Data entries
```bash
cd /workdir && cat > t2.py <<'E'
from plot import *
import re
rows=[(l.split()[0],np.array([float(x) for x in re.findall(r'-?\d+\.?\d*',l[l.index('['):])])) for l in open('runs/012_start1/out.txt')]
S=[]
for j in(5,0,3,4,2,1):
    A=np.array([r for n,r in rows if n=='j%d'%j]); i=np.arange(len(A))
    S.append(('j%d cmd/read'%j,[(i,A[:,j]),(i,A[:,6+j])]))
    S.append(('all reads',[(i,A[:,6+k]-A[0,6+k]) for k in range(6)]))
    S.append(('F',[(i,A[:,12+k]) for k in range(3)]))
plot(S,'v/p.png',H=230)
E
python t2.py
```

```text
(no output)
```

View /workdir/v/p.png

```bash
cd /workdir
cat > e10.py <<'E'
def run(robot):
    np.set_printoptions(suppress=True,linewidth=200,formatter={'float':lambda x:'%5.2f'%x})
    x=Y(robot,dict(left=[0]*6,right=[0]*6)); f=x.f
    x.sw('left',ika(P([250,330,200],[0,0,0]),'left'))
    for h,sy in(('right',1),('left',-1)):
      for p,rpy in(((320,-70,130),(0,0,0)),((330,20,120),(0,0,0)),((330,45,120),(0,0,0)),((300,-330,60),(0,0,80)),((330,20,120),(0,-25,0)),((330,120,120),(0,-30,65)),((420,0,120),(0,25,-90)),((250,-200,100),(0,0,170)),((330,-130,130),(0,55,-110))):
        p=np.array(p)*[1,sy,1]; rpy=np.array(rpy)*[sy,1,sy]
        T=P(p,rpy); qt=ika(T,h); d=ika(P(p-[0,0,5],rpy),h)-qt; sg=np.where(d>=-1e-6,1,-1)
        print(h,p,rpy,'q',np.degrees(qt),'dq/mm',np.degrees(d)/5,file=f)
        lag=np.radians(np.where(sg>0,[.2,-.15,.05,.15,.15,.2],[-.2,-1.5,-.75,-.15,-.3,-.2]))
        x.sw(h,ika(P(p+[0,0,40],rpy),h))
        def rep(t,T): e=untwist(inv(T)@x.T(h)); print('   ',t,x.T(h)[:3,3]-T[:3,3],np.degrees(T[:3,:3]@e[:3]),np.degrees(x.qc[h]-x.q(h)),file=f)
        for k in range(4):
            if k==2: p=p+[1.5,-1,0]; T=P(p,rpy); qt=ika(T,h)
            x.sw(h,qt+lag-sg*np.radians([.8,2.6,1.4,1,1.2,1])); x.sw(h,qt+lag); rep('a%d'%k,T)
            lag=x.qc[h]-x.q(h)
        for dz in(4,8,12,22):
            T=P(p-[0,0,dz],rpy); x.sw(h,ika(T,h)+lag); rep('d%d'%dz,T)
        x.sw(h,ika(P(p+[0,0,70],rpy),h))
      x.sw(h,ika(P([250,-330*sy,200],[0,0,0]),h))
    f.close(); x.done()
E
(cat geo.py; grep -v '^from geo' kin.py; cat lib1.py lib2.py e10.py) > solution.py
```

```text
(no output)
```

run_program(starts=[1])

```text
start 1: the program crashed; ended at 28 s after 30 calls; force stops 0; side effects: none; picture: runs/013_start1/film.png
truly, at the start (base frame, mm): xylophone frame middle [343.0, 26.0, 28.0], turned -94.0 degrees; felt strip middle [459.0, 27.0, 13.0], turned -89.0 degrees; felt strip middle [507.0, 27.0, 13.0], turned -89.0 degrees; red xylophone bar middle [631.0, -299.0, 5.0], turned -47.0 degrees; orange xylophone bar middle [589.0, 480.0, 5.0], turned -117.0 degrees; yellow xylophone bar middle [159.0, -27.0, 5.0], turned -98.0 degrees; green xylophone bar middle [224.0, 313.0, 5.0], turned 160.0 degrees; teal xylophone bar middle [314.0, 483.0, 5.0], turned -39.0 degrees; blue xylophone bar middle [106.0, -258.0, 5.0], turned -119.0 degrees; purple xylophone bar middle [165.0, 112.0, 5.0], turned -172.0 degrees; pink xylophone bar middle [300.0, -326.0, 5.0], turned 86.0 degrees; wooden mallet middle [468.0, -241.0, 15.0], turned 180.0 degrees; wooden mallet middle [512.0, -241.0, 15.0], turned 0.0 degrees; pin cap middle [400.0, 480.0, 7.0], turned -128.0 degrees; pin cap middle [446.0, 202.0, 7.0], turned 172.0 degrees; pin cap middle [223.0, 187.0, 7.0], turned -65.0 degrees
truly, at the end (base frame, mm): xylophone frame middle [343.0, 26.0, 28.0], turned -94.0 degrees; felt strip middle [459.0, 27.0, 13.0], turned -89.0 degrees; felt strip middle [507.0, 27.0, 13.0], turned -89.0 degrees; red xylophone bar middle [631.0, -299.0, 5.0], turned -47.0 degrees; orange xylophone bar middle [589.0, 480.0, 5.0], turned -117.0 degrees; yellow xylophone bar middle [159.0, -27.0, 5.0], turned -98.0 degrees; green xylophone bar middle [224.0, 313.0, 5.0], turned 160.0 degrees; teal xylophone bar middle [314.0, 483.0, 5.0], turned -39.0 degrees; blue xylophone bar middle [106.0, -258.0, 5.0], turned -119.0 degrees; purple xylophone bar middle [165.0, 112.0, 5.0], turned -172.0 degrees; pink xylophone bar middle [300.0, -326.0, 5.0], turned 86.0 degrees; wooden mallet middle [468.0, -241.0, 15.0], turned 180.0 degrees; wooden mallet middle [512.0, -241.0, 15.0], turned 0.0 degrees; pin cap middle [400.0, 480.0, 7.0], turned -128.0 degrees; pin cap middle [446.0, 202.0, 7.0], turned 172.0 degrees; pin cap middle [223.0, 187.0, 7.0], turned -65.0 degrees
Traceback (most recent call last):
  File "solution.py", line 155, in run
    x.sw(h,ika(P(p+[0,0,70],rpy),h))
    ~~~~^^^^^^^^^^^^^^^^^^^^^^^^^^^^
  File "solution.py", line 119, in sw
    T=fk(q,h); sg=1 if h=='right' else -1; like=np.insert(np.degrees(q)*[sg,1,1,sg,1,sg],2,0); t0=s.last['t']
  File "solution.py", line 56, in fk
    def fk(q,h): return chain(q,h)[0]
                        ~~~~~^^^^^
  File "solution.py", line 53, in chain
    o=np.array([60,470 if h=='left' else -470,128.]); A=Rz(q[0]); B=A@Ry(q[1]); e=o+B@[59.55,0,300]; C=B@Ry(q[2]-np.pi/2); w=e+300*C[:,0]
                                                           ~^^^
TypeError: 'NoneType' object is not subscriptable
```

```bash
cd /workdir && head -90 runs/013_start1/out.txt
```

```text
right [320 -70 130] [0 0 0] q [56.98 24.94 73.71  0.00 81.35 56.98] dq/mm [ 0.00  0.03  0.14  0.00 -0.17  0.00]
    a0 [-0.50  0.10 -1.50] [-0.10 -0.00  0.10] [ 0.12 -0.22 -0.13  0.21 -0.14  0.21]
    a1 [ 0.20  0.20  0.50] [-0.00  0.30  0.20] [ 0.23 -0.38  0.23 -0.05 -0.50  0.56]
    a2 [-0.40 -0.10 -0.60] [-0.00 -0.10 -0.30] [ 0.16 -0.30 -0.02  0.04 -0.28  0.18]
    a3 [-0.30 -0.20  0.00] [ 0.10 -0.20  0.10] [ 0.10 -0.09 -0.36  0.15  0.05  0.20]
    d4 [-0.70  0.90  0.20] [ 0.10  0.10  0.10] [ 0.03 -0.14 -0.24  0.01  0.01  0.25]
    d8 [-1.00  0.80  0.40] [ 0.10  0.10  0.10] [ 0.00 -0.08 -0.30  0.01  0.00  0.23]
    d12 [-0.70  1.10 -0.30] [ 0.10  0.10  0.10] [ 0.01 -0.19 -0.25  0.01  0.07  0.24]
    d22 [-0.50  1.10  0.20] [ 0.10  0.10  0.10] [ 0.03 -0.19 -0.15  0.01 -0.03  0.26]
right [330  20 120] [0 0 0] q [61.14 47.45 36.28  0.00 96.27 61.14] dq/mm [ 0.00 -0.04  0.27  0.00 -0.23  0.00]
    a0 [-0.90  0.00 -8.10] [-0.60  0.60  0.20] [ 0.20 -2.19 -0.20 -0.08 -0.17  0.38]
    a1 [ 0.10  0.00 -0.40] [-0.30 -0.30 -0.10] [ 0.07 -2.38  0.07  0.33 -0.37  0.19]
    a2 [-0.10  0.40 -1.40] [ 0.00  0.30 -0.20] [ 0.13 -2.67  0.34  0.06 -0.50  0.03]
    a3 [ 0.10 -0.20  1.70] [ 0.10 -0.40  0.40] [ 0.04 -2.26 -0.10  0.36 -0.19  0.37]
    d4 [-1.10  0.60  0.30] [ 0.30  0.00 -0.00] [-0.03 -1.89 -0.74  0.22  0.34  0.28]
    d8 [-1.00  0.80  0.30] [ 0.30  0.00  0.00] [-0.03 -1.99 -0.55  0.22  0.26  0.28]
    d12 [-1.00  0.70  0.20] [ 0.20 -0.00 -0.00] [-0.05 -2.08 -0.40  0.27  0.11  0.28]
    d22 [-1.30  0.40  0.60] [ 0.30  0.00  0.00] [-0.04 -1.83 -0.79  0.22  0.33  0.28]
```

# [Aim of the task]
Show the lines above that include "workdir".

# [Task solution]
cd /workdir && cat > t2.py <<'E'
View /workdir/v/p.png
cd /workdir
cd /workdir && head -90 runs/013_start1/out.txt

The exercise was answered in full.